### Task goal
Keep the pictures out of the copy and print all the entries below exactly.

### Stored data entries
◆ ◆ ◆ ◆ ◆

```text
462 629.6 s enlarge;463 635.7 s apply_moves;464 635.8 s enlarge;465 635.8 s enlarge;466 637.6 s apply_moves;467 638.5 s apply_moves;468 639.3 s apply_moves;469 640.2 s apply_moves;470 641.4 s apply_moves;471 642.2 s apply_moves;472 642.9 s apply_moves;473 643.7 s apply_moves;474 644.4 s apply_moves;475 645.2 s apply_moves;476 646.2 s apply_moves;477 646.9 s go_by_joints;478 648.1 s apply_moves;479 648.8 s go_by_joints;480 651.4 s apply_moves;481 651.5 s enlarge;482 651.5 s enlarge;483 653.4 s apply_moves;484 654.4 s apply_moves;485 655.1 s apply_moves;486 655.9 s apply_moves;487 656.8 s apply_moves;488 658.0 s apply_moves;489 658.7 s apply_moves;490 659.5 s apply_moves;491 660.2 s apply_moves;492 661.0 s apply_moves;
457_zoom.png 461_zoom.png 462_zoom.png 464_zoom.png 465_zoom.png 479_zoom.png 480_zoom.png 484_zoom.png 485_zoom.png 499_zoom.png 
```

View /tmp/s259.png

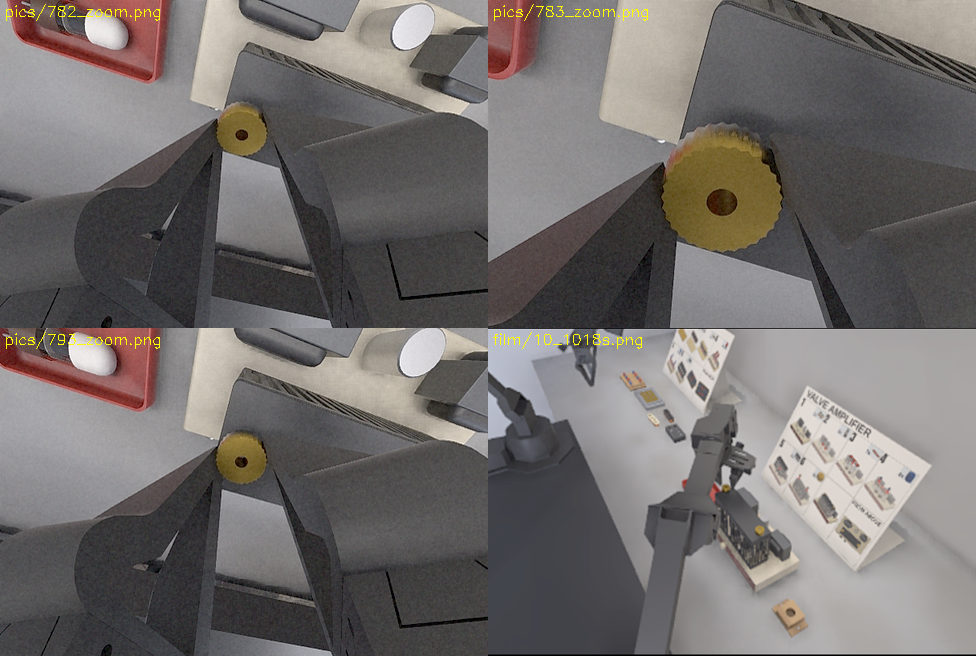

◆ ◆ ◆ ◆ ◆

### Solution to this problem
```text
462 629.6 s enlarge;463 635.7 s apply_moves;464 635.8 s enlarge;465 635.8 s enlarge;466 637.6 s apply_moves;467 638.5 s apply_moves;468 639.3 s apply_moves;469 640.2 s apply_moves;470 641.4 s apply_moves;471 642.2 s apply_moves;472 642.9 s apply_moves;473 643.7 s apply_moves;474 644.4 s apply_moves;475 645.2 s apply_moves;476 646.2 s apply_moves;477 646.9 s go_by_joints;478 648.1 s apply_moves;479 648.8 s go_by_joints;480 651.4 s apply_moves;481 651.5 s enlarge;482 651.5 s enlarge;483 653.4 s apply_moves;484 654.4 s apply_moves;485 655.1 s apply_moves;486 655.9 s apply_moves;487 656.8 s apply_moves;488 658.0 s apply_moves;489 658.7 s apply_moves;490 659.5 s apply_moves;491 660.2 s apply_moves;492 661.0 s apply_moves;
457_zoom.png 461_zoom.png 462_zoom.png 464_zoom.png 465_zoom.png 479_zoom.png 480_zoom.png 484_zoom.png 485_zoom.png 499_zoom.png 
```

View /tmp/s259.png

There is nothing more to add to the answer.